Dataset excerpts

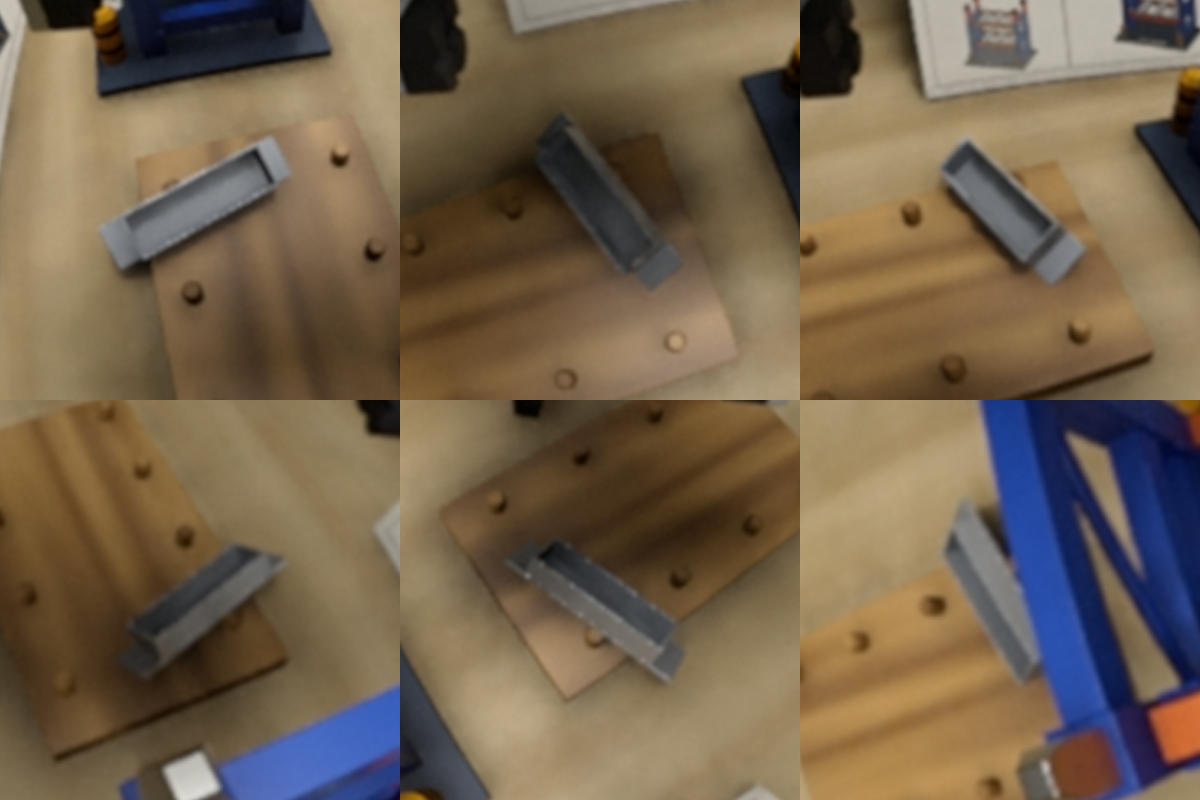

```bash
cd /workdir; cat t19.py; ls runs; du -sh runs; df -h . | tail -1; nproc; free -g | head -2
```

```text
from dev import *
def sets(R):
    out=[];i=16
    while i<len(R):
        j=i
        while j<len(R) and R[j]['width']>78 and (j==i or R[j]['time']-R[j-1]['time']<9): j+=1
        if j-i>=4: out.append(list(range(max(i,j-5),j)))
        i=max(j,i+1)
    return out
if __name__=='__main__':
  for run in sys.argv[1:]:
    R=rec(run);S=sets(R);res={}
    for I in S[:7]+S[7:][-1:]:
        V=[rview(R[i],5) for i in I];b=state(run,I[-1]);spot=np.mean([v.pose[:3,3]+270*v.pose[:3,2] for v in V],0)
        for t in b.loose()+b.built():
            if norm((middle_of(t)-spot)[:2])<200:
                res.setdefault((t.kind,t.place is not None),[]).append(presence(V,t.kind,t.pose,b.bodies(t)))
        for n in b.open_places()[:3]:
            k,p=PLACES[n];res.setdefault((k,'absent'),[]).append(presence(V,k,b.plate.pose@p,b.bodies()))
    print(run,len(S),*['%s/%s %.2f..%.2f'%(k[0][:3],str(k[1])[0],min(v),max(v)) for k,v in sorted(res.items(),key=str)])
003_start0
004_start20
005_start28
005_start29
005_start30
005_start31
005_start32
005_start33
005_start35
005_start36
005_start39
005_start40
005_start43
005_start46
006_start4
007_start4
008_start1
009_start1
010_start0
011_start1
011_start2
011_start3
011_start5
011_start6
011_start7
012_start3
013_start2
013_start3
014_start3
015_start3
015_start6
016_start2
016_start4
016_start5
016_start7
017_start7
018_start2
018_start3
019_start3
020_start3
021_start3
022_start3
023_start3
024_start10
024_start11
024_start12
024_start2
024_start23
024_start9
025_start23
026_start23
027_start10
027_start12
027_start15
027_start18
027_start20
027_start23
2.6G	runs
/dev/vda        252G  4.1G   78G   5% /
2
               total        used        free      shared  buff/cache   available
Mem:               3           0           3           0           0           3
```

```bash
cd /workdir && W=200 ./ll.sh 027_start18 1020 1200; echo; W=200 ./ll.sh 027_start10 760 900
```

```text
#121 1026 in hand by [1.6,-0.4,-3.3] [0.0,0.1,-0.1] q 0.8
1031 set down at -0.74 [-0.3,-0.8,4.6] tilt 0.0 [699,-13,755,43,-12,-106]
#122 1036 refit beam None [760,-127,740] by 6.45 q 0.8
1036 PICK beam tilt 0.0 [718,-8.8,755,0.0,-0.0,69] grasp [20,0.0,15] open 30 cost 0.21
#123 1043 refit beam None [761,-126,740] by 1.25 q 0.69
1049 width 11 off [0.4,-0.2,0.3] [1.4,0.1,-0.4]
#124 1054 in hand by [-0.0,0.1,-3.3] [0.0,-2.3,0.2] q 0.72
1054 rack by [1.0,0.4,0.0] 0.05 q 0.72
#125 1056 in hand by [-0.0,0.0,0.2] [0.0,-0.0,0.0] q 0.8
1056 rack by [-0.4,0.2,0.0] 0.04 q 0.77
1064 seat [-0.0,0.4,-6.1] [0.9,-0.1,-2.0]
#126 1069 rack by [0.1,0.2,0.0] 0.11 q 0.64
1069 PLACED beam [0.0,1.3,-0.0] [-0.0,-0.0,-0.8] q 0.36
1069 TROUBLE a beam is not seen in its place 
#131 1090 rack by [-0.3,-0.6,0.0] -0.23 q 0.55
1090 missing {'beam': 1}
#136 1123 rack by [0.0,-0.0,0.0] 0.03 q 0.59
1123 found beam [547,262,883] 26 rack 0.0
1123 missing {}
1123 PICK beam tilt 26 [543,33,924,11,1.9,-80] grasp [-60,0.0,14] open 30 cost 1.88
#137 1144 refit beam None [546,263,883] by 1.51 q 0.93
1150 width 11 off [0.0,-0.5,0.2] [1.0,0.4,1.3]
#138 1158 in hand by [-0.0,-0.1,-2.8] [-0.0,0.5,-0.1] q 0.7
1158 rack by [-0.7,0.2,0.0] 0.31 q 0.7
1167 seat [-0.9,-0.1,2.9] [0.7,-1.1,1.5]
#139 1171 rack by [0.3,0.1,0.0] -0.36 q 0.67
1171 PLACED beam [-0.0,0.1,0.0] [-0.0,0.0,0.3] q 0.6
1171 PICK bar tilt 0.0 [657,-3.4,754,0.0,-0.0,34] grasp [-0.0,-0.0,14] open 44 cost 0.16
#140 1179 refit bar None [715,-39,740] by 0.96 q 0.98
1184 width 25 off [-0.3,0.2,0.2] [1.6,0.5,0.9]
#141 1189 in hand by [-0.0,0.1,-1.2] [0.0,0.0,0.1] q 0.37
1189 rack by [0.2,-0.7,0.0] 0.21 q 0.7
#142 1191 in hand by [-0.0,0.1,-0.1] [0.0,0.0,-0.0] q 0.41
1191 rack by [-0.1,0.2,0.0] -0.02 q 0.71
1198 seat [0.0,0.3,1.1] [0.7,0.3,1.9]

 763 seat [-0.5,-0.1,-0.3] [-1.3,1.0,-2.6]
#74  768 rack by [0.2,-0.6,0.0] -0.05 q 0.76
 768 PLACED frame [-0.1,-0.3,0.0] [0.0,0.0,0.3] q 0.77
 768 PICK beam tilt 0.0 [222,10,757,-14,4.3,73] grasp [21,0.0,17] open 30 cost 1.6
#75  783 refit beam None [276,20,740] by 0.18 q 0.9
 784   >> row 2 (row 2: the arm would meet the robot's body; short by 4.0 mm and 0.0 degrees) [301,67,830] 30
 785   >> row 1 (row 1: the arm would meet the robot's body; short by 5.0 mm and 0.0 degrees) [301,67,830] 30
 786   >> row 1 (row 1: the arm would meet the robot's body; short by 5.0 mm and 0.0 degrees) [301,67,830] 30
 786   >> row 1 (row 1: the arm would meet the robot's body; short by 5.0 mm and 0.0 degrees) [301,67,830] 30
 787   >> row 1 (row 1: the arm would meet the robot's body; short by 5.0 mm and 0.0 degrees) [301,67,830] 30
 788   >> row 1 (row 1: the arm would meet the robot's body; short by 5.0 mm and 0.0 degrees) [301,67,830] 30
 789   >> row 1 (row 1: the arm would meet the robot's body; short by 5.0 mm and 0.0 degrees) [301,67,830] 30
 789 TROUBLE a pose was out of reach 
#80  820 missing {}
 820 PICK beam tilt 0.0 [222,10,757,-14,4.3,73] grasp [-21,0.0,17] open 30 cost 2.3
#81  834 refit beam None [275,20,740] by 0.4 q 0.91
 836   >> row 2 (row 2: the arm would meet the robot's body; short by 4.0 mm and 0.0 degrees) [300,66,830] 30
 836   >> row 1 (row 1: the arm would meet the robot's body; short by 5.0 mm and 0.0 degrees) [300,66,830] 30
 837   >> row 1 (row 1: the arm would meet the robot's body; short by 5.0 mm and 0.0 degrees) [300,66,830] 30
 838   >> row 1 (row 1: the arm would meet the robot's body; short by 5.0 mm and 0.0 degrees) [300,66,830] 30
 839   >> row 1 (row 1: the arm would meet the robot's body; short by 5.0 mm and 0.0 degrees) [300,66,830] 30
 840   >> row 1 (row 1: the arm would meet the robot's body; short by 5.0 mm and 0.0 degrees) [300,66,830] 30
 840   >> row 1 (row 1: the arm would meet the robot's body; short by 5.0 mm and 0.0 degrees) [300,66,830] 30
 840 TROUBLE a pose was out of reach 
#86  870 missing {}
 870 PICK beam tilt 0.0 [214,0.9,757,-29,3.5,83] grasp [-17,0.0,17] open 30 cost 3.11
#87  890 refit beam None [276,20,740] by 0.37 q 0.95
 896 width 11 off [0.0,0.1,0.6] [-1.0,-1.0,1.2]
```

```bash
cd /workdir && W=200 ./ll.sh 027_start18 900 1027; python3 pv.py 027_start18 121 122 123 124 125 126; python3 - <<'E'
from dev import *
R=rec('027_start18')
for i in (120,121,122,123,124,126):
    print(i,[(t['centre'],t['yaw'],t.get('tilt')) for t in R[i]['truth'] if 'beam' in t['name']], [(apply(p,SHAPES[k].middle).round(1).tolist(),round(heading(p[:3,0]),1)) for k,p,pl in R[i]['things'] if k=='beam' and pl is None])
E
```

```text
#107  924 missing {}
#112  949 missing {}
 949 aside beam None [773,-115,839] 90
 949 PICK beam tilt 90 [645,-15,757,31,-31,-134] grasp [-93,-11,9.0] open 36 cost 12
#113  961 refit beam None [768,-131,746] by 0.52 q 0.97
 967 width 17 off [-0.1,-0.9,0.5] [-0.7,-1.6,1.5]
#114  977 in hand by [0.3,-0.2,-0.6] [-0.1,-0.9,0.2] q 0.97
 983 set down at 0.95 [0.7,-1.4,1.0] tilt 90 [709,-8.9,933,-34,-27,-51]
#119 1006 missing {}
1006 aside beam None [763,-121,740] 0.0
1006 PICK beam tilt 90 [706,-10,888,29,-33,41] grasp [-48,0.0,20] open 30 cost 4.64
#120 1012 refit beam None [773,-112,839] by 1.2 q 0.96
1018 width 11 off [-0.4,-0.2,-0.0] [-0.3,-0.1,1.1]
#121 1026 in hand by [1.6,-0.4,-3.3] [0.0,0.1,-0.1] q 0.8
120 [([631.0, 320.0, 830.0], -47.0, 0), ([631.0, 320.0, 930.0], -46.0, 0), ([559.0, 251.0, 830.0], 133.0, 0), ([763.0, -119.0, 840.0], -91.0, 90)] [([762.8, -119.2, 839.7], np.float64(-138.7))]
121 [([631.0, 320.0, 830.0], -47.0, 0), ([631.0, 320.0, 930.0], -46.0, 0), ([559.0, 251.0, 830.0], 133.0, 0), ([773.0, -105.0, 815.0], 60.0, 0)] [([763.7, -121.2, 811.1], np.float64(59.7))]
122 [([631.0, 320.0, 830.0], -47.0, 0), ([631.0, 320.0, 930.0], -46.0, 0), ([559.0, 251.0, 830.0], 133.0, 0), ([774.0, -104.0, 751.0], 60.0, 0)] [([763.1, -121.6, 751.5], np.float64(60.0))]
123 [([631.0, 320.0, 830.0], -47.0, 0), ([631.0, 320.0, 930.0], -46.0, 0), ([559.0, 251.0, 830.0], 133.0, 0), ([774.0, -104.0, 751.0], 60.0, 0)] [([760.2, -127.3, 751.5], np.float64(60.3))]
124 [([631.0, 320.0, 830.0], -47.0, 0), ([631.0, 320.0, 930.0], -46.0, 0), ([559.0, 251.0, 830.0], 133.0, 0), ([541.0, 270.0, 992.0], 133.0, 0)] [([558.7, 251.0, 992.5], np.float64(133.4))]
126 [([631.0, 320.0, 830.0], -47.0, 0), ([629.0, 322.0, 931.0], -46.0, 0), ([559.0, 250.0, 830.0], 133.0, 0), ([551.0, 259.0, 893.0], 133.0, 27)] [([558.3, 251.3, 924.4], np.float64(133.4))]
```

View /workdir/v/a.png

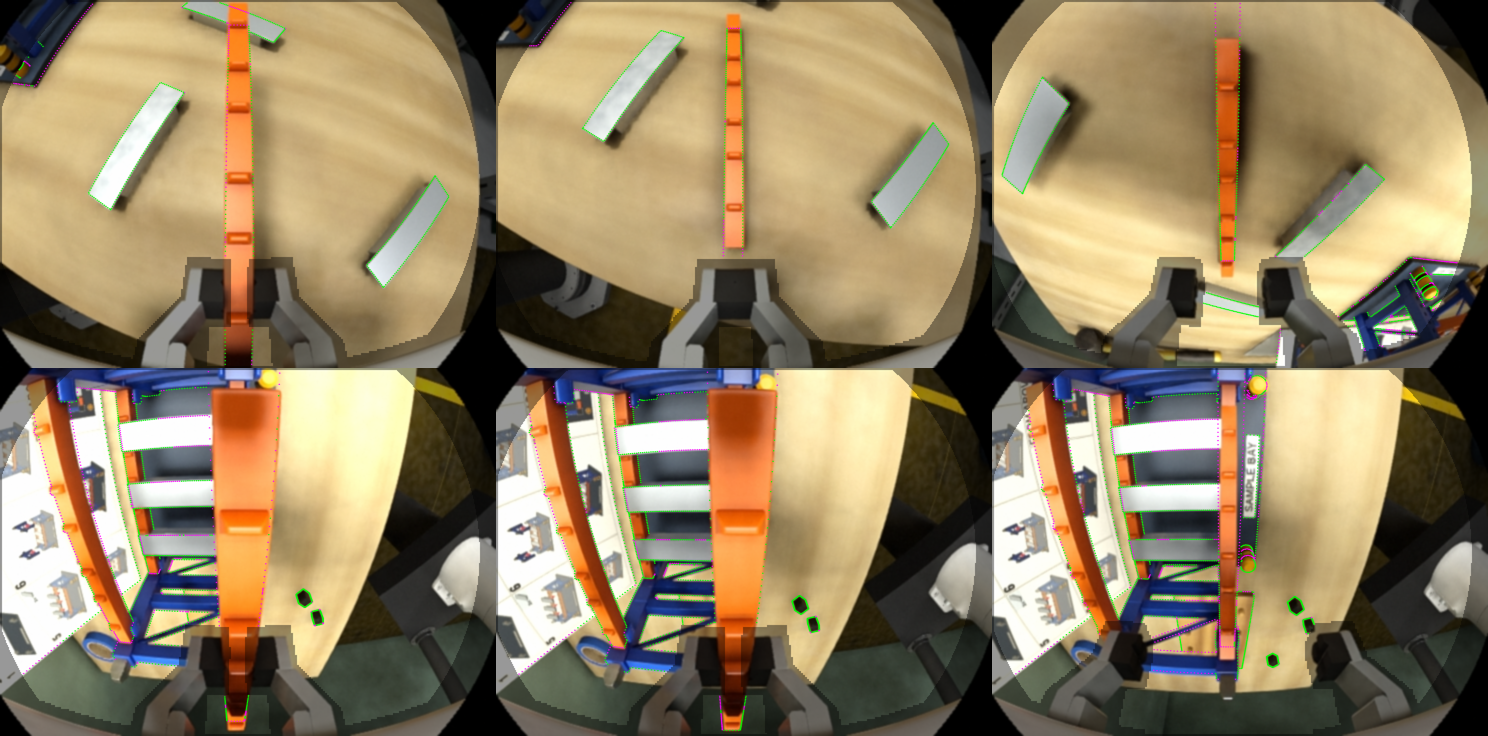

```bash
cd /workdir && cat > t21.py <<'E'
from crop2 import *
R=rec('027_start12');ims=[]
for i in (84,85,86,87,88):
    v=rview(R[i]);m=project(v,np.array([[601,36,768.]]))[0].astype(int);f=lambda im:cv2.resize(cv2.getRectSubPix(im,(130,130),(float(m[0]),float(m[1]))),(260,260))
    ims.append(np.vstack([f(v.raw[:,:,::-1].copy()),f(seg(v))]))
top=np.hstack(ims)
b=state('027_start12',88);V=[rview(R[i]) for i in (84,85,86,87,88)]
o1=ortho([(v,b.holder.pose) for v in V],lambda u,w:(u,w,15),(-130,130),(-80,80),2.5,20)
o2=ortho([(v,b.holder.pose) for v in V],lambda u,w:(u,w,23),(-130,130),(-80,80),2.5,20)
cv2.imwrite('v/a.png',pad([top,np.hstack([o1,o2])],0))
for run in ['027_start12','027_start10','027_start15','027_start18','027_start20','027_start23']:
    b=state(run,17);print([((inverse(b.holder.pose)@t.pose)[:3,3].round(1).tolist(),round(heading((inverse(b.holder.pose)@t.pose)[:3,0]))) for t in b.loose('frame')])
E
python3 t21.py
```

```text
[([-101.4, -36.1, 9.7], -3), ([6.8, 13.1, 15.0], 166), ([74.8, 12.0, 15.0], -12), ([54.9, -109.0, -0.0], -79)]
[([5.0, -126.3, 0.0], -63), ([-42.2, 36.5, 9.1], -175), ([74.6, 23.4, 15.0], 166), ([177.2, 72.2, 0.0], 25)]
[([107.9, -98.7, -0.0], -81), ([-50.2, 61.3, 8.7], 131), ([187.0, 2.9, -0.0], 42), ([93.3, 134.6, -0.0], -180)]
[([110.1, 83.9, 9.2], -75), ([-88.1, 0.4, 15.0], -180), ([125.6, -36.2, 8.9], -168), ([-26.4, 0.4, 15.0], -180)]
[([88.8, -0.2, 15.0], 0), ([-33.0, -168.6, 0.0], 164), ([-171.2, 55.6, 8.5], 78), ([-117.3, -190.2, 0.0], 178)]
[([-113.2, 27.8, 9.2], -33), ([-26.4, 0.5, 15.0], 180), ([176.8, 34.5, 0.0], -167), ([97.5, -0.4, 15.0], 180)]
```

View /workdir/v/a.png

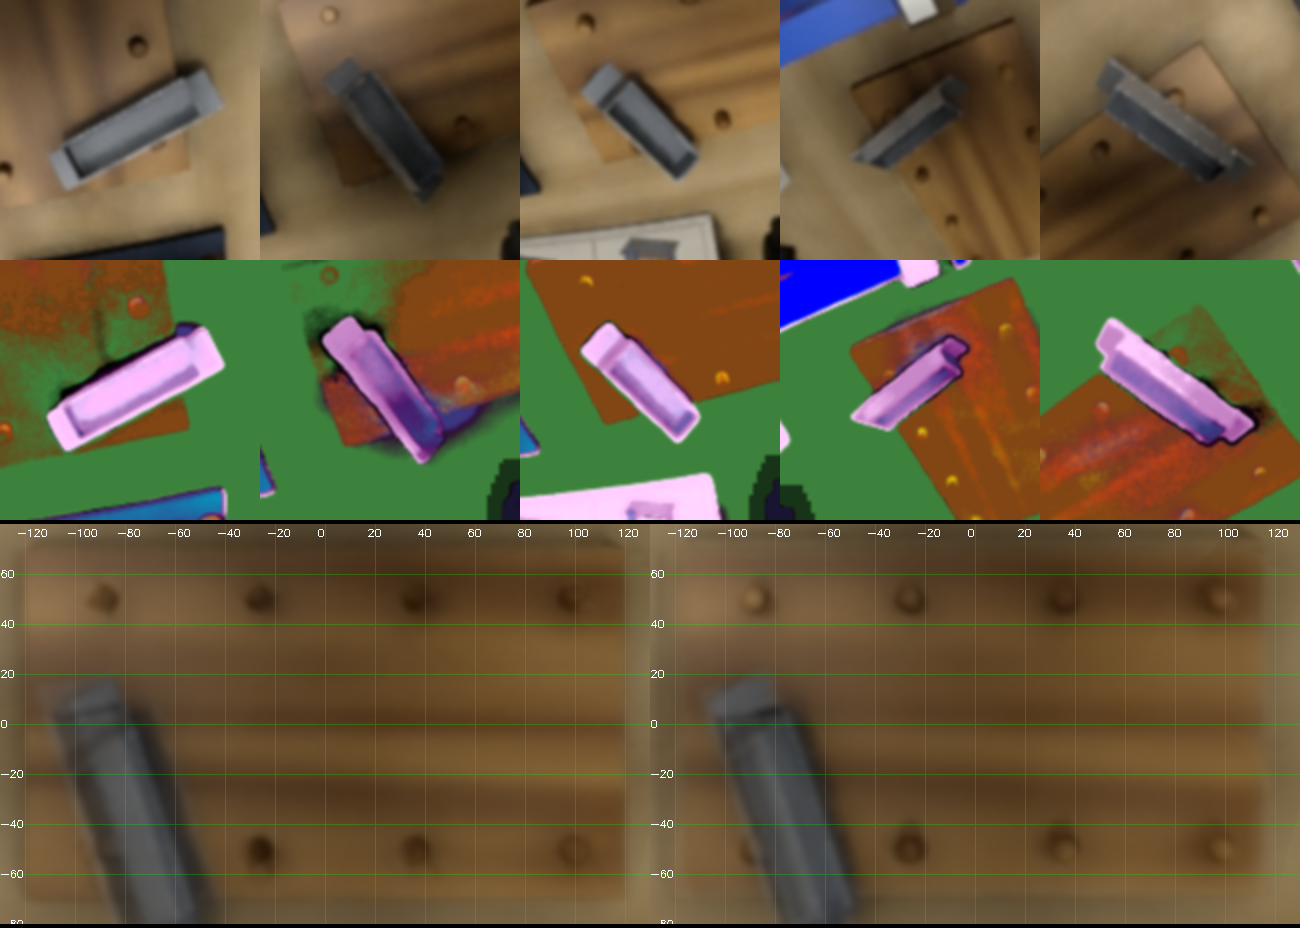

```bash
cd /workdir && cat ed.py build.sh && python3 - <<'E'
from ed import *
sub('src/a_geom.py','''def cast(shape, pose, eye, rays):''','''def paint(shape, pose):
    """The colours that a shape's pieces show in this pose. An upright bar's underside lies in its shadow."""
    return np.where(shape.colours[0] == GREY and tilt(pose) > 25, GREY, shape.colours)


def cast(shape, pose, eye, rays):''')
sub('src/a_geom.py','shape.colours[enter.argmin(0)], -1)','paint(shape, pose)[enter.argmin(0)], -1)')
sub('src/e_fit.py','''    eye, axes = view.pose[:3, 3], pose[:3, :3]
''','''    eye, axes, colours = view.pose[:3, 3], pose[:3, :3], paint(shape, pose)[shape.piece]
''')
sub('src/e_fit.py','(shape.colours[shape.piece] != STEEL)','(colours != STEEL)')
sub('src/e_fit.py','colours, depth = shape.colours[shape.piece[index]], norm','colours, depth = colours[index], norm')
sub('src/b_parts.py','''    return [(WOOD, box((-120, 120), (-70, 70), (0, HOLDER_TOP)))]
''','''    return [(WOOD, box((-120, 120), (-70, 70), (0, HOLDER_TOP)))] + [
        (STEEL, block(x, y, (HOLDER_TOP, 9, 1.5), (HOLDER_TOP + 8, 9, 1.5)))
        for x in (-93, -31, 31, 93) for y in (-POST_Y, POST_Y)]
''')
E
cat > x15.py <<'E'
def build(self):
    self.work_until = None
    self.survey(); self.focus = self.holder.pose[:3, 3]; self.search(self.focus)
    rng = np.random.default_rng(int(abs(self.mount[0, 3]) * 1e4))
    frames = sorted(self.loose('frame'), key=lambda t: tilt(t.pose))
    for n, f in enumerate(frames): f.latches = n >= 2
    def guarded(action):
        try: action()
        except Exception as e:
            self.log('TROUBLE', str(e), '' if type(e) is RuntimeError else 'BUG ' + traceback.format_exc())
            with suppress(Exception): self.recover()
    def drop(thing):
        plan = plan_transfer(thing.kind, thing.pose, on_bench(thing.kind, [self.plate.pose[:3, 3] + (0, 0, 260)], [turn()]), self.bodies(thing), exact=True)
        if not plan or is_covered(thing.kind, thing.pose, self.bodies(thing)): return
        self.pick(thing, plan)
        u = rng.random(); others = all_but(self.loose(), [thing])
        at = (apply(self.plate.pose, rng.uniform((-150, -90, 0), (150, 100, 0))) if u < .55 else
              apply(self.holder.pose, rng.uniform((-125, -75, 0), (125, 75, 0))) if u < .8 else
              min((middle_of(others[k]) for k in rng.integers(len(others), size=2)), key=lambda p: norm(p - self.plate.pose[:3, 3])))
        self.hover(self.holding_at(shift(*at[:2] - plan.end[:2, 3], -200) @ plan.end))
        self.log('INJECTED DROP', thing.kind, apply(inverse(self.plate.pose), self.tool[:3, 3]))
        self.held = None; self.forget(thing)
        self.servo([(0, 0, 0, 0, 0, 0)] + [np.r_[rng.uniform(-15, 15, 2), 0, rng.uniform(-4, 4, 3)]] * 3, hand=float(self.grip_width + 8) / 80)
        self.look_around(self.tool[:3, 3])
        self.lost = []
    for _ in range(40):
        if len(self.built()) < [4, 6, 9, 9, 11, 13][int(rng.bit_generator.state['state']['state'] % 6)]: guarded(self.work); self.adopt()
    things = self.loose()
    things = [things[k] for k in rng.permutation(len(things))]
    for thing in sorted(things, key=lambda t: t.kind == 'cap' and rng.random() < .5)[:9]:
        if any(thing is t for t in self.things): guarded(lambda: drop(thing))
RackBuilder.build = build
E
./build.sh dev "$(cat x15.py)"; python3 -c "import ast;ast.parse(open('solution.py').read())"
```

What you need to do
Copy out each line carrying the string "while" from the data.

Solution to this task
    while i<len(R):
        while j<len(R) and R[j]['width']>78 and (j==i or R[j]['time']-R[j-1]['time']<9): j+=1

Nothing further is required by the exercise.